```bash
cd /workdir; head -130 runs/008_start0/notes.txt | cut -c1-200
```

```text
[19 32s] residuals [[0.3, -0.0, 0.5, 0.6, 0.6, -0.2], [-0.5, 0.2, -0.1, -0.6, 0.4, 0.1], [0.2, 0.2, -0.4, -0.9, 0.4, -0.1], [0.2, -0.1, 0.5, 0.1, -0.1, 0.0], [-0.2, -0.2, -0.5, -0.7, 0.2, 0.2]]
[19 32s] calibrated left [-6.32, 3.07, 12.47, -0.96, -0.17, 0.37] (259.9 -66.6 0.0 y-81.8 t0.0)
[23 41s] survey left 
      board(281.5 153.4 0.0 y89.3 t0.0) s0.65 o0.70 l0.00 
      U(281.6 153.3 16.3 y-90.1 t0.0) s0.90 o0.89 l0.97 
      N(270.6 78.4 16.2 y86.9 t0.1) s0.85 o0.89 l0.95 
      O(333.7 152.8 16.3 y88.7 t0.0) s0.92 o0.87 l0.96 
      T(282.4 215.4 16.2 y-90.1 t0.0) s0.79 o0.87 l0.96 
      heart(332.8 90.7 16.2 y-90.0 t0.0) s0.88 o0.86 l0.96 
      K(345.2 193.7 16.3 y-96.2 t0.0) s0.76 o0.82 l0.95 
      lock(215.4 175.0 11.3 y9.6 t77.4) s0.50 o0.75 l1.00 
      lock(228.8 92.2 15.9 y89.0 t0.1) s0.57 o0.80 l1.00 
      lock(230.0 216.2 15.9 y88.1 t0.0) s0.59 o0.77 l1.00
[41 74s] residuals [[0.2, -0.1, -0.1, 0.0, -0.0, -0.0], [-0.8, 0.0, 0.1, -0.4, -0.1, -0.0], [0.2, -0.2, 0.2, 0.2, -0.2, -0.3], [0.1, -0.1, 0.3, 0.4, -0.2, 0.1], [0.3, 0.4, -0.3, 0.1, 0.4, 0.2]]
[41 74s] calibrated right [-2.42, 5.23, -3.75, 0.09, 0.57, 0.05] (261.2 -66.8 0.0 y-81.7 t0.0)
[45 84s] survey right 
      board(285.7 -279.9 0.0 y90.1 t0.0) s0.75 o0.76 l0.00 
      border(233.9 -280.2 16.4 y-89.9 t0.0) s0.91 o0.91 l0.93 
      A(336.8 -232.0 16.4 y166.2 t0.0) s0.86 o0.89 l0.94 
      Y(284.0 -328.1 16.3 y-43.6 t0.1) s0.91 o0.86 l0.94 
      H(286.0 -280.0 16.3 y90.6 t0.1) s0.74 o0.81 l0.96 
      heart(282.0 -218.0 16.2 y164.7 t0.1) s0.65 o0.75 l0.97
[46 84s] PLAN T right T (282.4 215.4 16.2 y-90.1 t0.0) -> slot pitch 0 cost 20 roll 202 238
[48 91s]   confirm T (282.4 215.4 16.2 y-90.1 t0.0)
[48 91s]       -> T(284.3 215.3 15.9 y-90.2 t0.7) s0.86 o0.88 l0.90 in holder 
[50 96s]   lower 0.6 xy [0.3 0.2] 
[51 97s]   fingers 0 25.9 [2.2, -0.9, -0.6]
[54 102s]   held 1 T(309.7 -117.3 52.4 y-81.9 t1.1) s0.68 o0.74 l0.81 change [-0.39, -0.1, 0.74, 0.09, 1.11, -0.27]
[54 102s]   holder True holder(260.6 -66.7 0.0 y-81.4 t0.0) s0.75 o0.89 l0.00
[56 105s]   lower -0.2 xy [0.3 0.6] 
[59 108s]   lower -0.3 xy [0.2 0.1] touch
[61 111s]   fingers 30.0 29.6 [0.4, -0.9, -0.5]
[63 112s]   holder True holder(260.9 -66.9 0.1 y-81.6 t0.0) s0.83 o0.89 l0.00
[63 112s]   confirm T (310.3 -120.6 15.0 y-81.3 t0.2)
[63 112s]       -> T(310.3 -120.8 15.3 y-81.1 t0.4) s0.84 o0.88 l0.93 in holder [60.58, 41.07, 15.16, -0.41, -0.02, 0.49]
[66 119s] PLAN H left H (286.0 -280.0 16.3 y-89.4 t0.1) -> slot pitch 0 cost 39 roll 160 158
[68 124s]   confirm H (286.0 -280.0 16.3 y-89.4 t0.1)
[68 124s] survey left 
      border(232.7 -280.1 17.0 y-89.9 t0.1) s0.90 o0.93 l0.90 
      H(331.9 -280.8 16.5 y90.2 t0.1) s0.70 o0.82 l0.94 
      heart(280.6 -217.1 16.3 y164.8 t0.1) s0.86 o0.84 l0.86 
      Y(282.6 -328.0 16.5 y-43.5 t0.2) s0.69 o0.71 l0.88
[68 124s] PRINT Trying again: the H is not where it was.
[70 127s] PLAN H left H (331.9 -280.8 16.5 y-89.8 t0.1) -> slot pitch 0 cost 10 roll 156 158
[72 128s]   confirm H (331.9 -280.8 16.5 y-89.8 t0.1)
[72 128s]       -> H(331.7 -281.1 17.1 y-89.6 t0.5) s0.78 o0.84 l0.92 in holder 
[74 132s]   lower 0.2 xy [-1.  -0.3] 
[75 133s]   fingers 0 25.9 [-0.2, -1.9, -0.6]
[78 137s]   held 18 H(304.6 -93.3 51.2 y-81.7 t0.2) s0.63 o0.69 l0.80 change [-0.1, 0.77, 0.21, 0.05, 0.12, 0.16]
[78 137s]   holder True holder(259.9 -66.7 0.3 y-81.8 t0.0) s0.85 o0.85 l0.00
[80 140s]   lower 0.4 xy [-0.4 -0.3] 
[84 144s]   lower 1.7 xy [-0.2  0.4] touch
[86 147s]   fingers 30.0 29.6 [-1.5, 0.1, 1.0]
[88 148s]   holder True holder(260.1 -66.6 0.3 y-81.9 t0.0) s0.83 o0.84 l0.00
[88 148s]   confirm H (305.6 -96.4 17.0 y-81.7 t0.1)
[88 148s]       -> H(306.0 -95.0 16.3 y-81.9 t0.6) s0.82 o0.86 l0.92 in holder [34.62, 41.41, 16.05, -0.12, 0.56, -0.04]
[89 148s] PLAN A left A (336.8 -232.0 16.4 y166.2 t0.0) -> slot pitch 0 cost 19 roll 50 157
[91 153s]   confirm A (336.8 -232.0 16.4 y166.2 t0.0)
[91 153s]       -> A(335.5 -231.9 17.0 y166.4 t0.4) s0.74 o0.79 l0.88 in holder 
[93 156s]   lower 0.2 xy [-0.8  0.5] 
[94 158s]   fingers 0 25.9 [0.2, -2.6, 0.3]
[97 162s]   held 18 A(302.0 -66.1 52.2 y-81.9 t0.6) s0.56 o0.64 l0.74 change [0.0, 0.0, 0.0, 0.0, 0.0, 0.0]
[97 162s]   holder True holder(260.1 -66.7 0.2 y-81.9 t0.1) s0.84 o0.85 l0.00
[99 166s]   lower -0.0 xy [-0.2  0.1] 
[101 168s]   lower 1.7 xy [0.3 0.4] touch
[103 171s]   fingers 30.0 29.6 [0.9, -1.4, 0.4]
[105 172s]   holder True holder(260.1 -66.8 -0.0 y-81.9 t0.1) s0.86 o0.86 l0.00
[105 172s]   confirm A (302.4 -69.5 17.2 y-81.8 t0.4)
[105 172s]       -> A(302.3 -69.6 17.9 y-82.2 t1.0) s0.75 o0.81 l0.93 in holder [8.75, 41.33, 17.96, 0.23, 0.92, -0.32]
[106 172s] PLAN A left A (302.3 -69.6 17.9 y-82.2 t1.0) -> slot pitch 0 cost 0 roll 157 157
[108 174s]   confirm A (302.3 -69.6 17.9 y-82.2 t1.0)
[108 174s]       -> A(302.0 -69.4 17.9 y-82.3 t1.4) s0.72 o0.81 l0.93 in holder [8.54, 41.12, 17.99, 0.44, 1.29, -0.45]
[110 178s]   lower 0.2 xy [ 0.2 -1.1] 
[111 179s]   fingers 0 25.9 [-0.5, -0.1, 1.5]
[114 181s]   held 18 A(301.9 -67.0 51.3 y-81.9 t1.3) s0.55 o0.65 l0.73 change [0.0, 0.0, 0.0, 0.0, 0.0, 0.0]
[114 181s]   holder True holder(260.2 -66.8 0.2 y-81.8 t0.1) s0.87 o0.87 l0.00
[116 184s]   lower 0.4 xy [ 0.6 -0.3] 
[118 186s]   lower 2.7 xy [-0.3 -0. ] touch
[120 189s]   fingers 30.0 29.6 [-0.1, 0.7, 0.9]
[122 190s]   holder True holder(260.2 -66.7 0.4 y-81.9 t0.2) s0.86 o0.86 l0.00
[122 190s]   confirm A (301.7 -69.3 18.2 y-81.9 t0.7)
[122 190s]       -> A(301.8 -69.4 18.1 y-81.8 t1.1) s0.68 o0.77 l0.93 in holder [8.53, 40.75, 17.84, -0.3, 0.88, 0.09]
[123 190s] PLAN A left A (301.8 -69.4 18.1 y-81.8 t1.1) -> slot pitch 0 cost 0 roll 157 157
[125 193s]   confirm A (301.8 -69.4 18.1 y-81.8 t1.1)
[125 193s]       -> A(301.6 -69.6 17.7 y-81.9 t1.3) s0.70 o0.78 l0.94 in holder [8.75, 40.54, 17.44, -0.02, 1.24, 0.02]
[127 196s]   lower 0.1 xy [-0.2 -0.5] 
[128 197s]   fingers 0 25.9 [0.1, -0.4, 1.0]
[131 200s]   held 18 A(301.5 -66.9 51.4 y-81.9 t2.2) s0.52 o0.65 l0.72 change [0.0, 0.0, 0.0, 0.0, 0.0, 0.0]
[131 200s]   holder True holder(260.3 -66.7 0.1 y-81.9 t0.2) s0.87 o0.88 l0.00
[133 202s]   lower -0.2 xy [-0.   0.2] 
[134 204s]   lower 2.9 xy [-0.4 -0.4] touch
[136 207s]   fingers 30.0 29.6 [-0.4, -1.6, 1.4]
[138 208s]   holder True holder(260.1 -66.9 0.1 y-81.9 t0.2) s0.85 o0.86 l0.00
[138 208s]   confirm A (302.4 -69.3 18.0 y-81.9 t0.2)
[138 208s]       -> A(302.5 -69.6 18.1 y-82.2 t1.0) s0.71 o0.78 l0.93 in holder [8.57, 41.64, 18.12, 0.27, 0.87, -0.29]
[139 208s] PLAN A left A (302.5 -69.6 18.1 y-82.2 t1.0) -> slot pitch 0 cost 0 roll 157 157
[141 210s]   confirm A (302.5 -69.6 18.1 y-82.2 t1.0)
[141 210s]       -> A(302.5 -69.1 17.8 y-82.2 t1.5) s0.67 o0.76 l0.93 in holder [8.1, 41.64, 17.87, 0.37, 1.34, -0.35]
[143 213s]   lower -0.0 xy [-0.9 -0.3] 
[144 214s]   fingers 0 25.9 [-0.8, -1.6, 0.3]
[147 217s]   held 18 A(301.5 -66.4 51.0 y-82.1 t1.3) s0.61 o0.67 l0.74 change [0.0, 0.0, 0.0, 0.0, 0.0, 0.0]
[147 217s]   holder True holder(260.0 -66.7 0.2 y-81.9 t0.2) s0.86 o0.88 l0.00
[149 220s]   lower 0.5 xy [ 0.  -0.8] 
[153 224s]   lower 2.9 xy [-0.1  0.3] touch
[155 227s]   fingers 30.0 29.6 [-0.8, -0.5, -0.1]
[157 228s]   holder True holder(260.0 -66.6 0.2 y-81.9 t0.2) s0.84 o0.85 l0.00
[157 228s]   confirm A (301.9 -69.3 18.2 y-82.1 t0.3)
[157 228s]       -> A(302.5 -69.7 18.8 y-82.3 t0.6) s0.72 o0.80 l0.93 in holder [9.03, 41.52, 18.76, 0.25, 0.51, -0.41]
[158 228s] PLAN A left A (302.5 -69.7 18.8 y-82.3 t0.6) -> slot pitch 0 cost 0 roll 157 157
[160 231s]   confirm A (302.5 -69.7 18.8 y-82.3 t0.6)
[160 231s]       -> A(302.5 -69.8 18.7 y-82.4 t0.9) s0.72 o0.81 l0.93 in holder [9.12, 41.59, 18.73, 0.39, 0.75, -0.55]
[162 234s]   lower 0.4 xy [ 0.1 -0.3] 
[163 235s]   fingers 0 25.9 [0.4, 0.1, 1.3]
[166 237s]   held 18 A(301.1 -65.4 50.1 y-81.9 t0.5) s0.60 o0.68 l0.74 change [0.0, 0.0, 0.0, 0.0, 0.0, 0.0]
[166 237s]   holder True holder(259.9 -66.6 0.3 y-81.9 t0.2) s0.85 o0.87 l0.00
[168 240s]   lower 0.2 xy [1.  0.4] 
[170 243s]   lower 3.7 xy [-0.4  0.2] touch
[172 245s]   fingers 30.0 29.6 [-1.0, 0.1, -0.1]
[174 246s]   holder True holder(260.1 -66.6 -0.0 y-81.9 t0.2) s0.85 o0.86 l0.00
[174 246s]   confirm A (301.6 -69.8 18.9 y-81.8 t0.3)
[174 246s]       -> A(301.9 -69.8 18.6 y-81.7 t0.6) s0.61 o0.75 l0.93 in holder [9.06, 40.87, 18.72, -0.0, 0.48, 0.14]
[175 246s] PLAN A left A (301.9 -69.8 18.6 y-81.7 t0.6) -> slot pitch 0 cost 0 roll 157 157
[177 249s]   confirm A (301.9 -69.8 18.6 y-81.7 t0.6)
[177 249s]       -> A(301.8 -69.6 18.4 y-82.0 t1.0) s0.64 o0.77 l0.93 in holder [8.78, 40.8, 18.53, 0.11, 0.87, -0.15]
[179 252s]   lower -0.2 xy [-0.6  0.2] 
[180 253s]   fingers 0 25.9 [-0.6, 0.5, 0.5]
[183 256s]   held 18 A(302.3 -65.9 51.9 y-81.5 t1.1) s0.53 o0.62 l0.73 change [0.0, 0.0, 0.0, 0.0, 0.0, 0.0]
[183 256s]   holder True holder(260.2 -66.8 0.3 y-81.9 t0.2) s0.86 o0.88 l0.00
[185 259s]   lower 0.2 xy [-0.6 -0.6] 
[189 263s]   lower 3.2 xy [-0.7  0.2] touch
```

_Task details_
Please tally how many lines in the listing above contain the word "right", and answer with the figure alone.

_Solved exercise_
3